The acting performances in the film are fantastic. Bill Paxton – who was also the director of the movie – plays the loving father so well that it is jarring when he starts axing demons and making his kids participate. Powers Boothe was great as an FBI agent with a dark secret. Matthew McConaughey was outstanding as Fenton/Adam Meiks. He told Fenton’s story in a compelling way, while leaving plenty of hints that he possessed a secret of his own. By the time he and Agent Doyle get to the Rose Garden, it’s obvious that something is about to happen. We just do not see what until it hits us. Matt O’Leary’s performance as Young Fenton was also fantastic. He completely sold me on his feelings of helpless despair, in the face of his father seeming to go insane.
Despite the subject matter, the movie does not lean heavily on its depictions of violence. For the most part, the camera cuts away when someone is about to be struck or axed. There is very little blood depicted on screen. I felt like this was an interesting choice from Paxton, and calculated to keep the audience focused on the moral choices of the characters, rather than the actions they were carrying out. That said, I would definitely not recommend this film to anyone young or squeamish.
On the whole, I do recommend the movie. If anyone else has seen it, too, I’d love to hear your thoughts.
That is some seriously messed up theology in that movie. Because if the beings killed ARE demons, then they are just spiritual entities and an axe wouldn’t do much. If they are possessed, then they are killing people and sending them to hell. It really bugs me when hollywood picks and chooses bits and bobs to use in their films. It also bothers me that they will use “God” however they want and never once mention Jesus.
Ok, enough nit picking from me 😀
Glad you enjoyed this and the cast seems pretty solid.
Yeah, I think trying to make the movie fit into a good theology is impossible and I wouldn’t recommend it. I viewed the plot elements as more of a philosophy class scenario than a seminary course scenario.
To that end, and I guess to the movie’s credit, it never really tried to pass itself off as representative of any particular faith.
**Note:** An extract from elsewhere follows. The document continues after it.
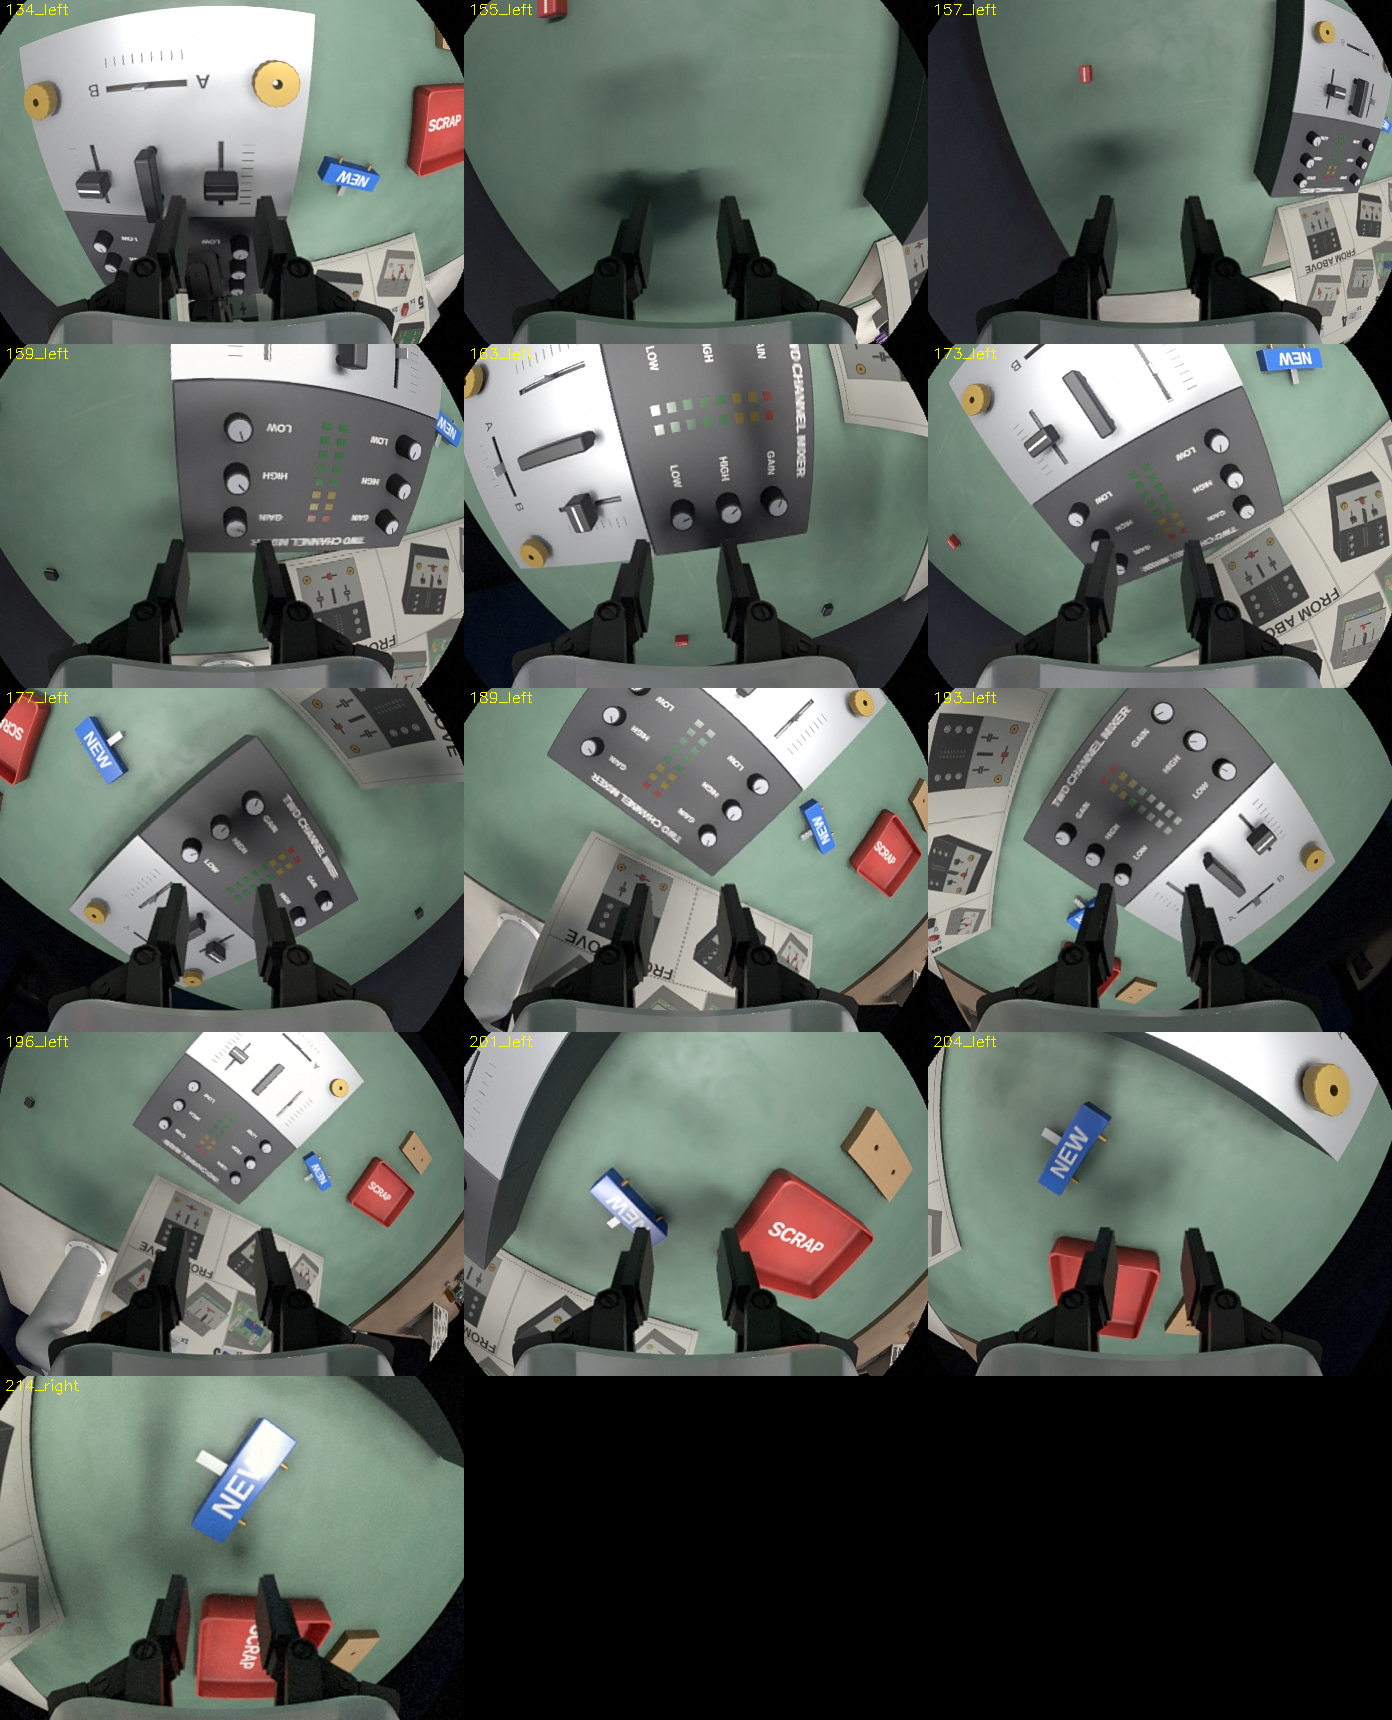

They were never in a church, temple, or synagogue or anything, never interact with other religious people, never refer to God or an angel by a specific name, etc.
I place this movie high on my list of marketing failures. When this movie came out it seemed like a lame slasher flick. I have no idea how well it did but I don’t remember anyone around in my world caring about it even a little. Cut to 10 years later, I channel-surf into it and not only is not a crummy Friday the 13th ripoff it’s a pretty dang good movie. The premise of “hey your dad is a monster, oh wait maybe not” is fantastic.
Yeah, this came out three years after The Sixth Sense. There was a template out there for how to promote a movie like this without giving away the fact that there’s a massive twist near the end.